Марсиаль сразу остыл. Он снова присел на край кровати.
- Вовсе я не злюсь. Просто я считаю, что в твои годы и в твоем положении можно бы вести себя поосторожнее.
- Ох, не говори! Неужели я сам не понимаю? Поверь, я и так достаточно наказан за свое легкомыслие, - закончил Юбер почти с рыданием в голосе. Его кадык заходил ходуном. Марсиалю показалось, что свояк с трудом сдерживает слезы.
"Бедняга! Пожалуй, я перехватил. Что это на меня нашло? Человек влип в скверную историю, а я не придумал ничего лучшего, как посыпать солью его рану".
- Ты уверен, что вас сфотографировали?
- Почти.
- И что снимки ходят по рукам?
- Так мне сказали.
- Постой, но после того телефонного разговора, когда ты упоминал о "документах", прошло уже больше месяца. За это время ты как будто немного успокоился…
- Да, но только отчасти. И вдруг все началось сначала. Чудовищная неопределенность. Невыносимое напряжение. Были минуты, когда мне хотелось - пусть уж поскорее наступит развязка. Арест, скандал - все лучше, чем этот страх, это ожидание…
- Послушай, пошевели мозгами. Если бы этот тип с фотоаппаратом решил шантажировать вас - тебя и твоих приятелей, - он прислал бы вам снимки, потом обошел бы вас всех по очереди и предложил бы выкупить негативы.
- Ты думаешь?
- Уверен. По-моему, вы переполошились зря. Я даже предполагаю, ты уж извини, что это дело… словом, что твои приятели сочинили все это, чтобы подшутить, ну, что ли, посмеяться над тобой. Обыкновенный розыгрыш…
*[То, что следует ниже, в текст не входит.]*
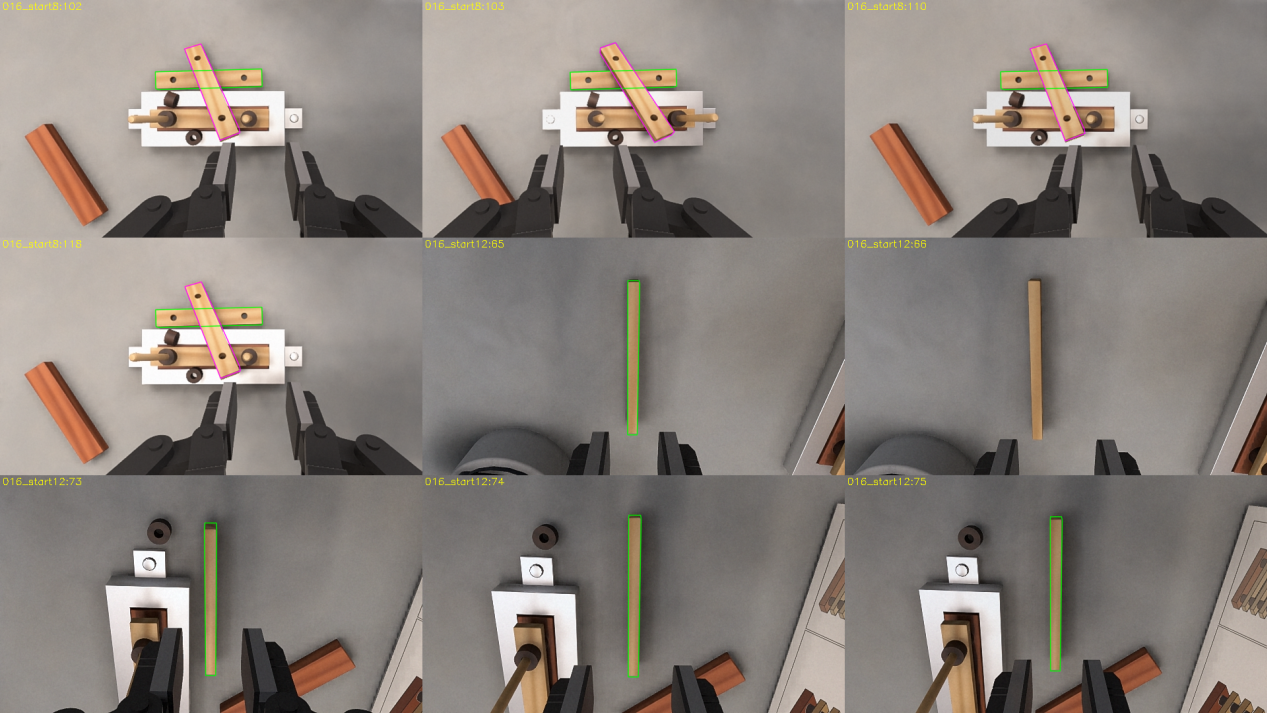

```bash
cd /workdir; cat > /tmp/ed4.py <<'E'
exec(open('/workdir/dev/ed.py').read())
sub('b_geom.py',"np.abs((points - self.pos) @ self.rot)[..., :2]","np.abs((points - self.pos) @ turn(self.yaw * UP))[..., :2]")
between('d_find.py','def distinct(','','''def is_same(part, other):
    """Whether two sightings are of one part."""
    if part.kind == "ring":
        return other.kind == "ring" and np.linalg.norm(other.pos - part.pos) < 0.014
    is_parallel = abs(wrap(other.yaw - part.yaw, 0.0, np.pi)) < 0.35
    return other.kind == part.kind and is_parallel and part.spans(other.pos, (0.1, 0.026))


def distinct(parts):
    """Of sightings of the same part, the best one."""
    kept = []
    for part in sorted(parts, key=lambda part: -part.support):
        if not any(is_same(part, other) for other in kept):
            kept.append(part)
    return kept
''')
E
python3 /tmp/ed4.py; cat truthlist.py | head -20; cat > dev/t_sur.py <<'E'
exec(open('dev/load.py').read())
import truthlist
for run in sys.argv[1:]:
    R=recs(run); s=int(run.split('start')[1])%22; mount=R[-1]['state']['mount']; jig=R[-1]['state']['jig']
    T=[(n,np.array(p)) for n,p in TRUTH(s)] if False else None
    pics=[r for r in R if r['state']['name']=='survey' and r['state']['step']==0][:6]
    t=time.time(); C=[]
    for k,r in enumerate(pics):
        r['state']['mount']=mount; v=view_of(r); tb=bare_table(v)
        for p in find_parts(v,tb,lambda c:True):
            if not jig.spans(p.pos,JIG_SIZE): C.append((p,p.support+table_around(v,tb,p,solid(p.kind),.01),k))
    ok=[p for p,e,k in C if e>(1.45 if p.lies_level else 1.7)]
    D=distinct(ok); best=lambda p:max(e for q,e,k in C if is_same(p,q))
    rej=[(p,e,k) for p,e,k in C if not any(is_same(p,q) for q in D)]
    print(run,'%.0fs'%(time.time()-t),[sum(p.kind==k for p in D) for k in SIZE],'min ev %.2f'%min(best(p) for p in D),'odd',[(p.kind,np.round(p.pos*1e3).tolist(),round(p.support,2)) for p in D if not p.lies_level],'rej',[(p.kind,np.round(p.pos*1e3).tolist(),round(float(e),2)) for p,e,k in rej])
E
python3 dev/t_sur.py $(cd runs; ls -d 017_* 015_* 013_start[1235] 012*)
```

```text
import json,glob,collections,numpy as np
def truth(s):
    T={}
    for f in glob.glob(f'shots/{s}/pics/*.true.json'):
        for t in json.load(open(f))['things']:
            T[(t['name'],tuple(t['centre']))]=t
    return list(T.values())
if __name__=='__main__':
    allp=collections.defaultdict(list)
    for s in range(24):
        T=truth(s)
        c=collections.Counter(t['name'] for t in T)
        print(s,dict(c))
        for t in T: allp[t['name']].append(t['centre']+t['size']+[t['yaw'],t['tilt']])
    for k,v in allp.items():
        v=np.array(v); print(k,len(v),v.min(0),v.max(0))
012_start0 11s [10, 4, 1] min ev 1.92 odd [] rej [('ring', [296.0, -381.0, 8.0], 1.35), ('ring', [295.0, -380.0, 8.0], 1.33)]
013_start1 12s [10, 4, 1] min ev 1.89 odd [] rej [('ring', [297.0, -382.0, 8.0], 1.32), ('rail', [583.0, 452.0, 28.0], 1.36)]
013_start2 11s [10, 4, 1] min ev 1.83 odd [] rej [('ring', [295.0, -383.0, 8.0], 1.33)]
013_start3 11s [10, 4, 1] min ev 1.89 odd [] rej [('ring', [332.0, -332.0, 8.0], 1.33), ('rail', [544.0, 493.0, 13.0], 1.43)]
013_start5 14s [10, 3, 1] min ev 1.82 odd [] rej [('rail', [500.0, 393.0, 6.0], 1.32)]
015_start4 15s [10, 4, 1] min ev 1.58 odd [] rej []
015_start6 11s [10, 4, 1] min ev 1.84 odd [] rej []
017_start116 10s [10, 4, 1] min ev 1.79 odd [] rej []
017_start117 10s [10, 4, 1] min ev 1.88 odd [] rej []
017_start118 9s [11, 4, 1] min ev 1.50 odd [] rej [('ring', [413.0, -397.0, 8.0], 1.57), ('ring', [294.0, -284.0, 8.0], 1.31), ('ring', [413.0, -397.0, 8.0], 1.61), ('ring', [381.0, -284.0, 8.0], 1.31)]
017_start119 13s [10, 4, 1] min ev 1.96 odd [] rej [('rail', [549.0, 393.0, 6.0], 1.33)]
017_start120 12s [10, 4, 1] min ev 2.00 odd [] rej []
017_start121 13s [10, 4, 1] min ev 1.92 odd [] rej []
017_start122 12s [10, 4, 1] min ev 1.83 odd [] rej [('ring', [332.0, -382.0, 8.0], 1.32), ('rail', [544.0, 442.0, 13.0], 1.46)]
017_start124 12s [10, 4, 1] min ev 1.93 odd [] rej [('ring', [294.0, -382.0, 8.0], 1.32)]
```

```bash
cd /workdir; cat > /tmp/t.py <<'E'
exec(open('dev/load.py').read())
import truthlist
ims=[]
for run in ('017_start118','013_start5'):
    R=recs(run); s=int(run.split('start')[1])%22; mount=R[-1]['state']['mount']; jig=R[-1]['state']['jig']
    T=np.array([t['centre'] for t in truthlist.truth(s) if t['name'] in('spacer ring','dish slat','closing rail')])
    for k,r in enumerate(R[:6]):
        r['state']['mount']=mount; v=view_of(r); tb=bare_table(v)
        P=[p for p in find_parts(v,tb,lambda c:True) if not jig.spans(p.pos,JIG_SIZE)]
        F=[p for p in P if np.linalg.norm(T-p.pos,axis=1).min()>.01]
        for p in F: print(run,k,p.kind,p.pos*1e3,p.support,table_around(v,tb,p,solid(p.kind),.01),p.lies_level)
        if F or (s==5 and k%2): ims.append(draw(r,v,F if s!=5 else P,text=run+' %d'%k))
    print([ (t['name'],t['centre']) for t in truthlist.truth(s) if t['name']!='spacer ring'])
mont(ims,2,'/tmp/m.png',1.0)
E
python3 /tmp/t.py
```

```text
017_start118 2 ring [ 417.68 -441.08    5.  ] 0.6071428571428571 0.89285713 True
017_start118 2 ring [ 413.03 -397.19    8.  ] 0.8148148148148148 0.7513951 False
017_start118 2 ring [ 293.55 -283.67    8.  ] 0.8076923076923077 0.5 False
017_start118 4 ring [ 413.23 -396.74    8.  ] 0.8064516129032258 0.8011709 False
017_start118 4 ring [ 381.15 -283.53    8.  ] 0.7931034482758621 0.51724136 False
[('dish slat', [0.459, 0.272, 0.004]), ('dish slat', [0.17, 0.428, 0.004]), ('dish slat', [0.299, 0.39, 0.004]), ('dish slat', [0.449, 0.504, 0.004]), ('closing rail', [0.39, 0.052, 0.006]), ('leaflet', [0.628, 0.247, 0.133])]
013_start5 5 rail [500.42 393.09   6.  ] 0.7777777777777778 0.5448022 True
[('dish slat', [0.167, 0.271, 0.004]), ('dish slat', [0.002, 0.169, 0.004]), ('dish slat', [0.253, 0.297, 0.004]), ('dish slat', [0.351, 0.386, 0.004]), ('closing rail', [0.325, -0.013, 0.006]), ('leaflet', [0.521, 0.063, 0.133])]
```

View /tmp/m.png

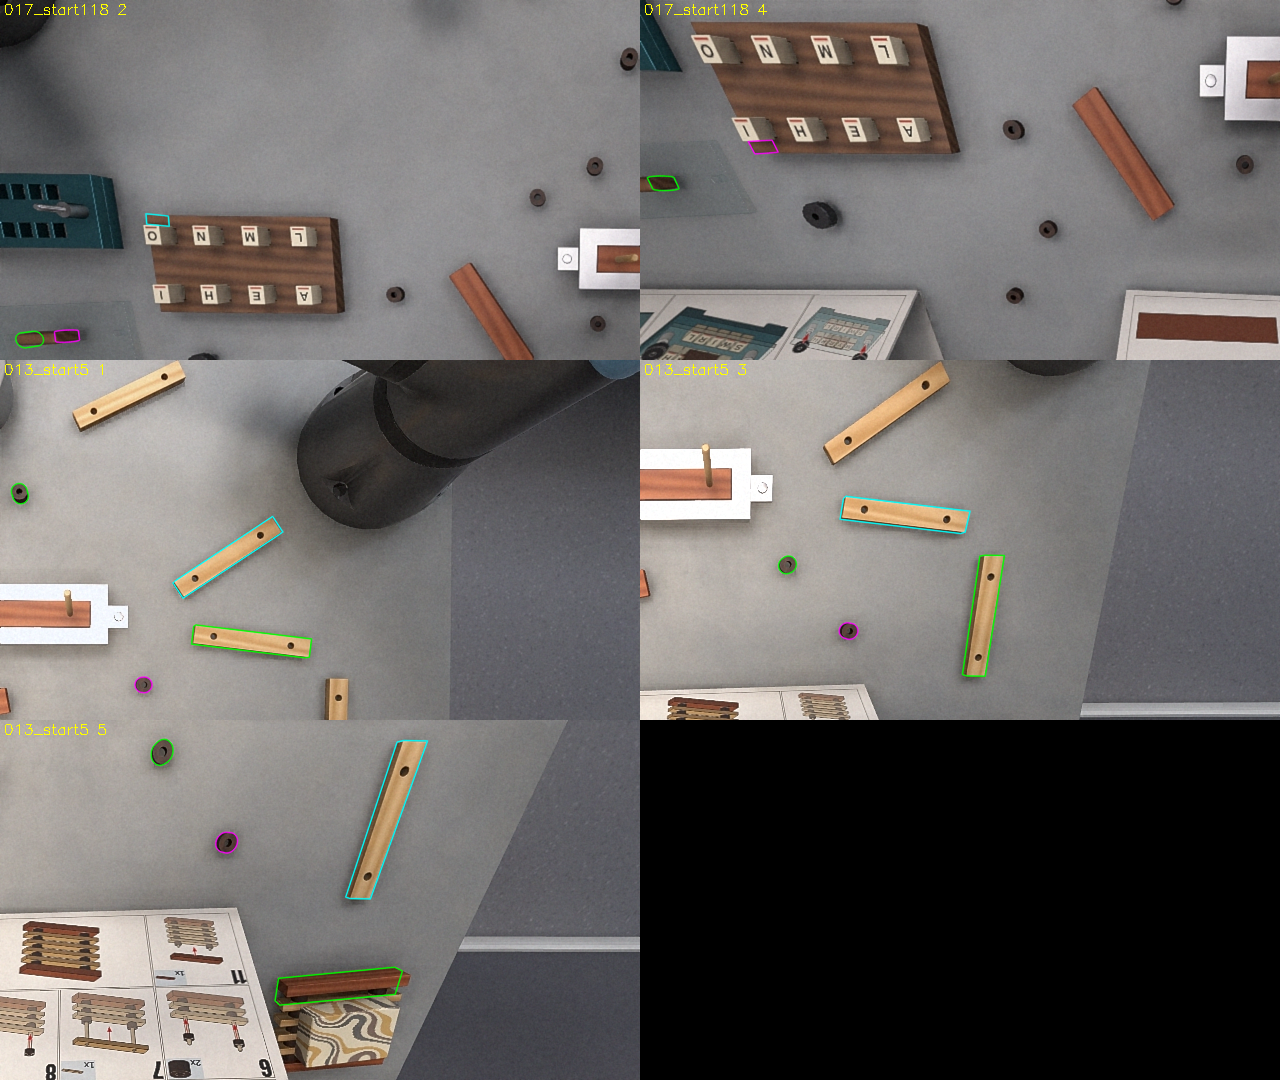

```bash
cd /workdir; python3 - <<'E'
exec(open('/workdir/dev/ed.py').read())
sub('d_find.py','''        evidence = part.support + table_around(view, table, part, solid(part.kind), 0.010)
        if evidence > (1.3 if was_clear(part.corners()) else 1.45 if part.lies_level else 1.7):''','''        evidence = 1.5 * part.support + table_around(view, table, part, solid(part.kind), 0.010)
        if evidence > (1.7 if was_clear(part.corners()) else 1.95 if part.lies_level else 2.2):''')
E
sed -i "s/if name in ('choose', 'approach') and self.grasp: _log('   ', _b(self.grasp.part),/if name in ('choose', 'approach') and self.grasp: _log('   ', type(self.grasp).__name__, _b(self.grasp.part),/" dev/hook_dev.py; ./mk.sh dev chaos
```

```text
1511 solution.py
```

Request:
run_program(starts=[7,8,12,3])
- Что ты! Я виделся со всеми остальными. Они трясутся от страха.
- Но чего вы, собственно, боитесь? Что, снимки такие уж непристойные?
- Если только нас опознают - все кончено. Такого рода сборища запрещены. На сей счет во Франции существует особый закон.
- Ну, скажем, вас опознают, чем это в худшем случае тебе грозит?
- Боюсь даже думать об этом, - прошептал Юбер с расширившимися от ужаса глазами.
- Будет процесс? Газеты начнут трепать твое имя?
- Моей карьере конец… Семья будет разбита… Полный крах по всем линиям.
- Ну-ну! Сейчас все-таки не времена Третьей республики! Думаю, все это не так уж страшно, как тебе кажется. За эти двадцать лет мы и не такого навидались.
- Правительство очень строго относится…
- Ты сказал, что ваш маленький кружок состоит из весьма высокопоставленных лиц. В таком случае дело постараются спустить на тормозах и замять.
- На это вся моя надежда, - вздохнул Юбер. - К несчастью, у правительства есть враги, и еще какие. Они используют это дело, чтобы возбудить общественное мнение.
- Не может быть!
- Очень даже может. Я просто уверен. В политике не брезгают никакими…
- Но почему ты думаешь, что общественное мнение французов можно взбудоражить такой ерундой? Ведь сейчас происходит сексуальная революция, на каждом углу открываются "секс-лавчонки"! В крайнем случае над вами посмеются. И даже не слишком громко - так, похихикают. У людей есть заботы поважнее. А впрочем, нм теперь вообще на все наплевать.
- Это неважно. Все равно я буду замаран, обесчещен…
- Да поверь мне, ничуть. На мой взгляд, у тебя может быть только одна неприятность - с Эмили. Она, конечно, ни о чем не подозревает?
- Ни о чем. По крайней мере я так считаю. Ты скажешь ей, что у меня служебные неприятности. Хорошо? Наплети ей что хочешь…
- А ты никогда не брал ее с собой на эти вечеринки?
Юбер в негодовании выпрямился:
- Эмили? Да ты что, шутишь? Я уважаю свою жену.
- Впрочем, это вообще не в ее стиле… Да, по правде сказать, и не в твоем… Ну, ладно. Я пошел. Не унывай, старик. Уверен, что все уладится. И послушай меня, забудь о сутане.
Сев за руль, Марсиаль уставился в одну точку, стиснул зубы и на бешеной скорости погнал машину в сторону Больших бульваров.
Исповедь Юбера разожгла его чувственность.
Ярость отчаяния еще подлила масло в огонь его похоти.
Марсиаль в который раз убедился, что жизнь провела его и обокрала. И в значительной мере по его же собственной вине.